Most of us would say we work extremely hard for our money. How would you feel about getting your money to work harder for you instead? The “trick” is getting the math of compound interest on your side.
“Compound interest is the eighth wonder of the world. He who understands it, earns it; he who doesn’t, pays it.”
– Albert Einstein
Luckily, you don’t need to be a genius like Einstein to figure out how to use compound interest to your advantage.
How Compound Interest Works
Interest is the percentage of the original amount of money – known as the principal – you must pay on a loan or earn on an investment.
Compound interest is the interest calculated on the initial principal plus all the accumulated interest from previous periods on a deposit or loan.
In other words, interest is accumulating on interest.
Whether it is working for you or against you, interest accrues over a specific time stated within the terms and conditions of the account or loan. The compounding period is usually a year.
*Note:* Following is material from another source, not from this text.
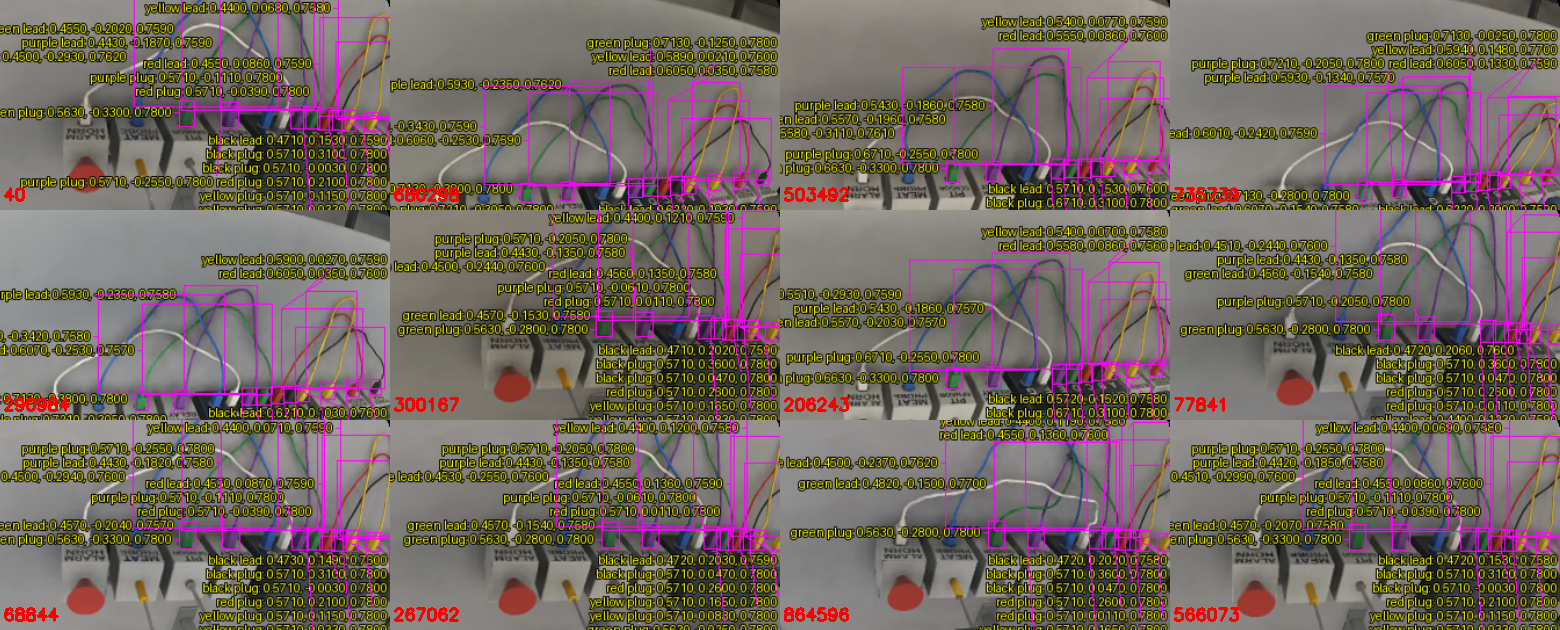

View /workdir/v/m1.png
At that point, all the accrued interest is added to the principal, that pot of money combines and becomes larger, and interest begins accumulating against the new combined amount.
A good example of compounding interest that works in your favor is investing in stocks or mutual funds. Each year, the base amount that you are earning interest on grows (usually) as the previous year’s interest gets added to the principal and you earn interest on the whole amount moving forward.
Factors That Create the Compound Effect
There are several factors that determine the compounding effect, but we will exam two of the most important.
- Interest Rate. This is the rate you will earn on your investment. For investments in stocks, this would include dividends and capital gains.
- The more time you allow your money to grow, the more it will compound.
Let us break it down by comparing two real-life options for investing.
Option 1 – Treasury Bonds earning 4%
At age 25, John invests $10,000 today in a treasury bond that earns 4% for the next 20 years. At the end of 20 years, his investment will be worth $21,911. Pretty good.
If John is patient and invests for 50 years instead of just 20 years, then the bond would be worth $71,067. Pretty great!
The big lesson here is that the younger you start investing, the longer the interest can accumulate on your behalf. That interest accumulates at an exponential rate.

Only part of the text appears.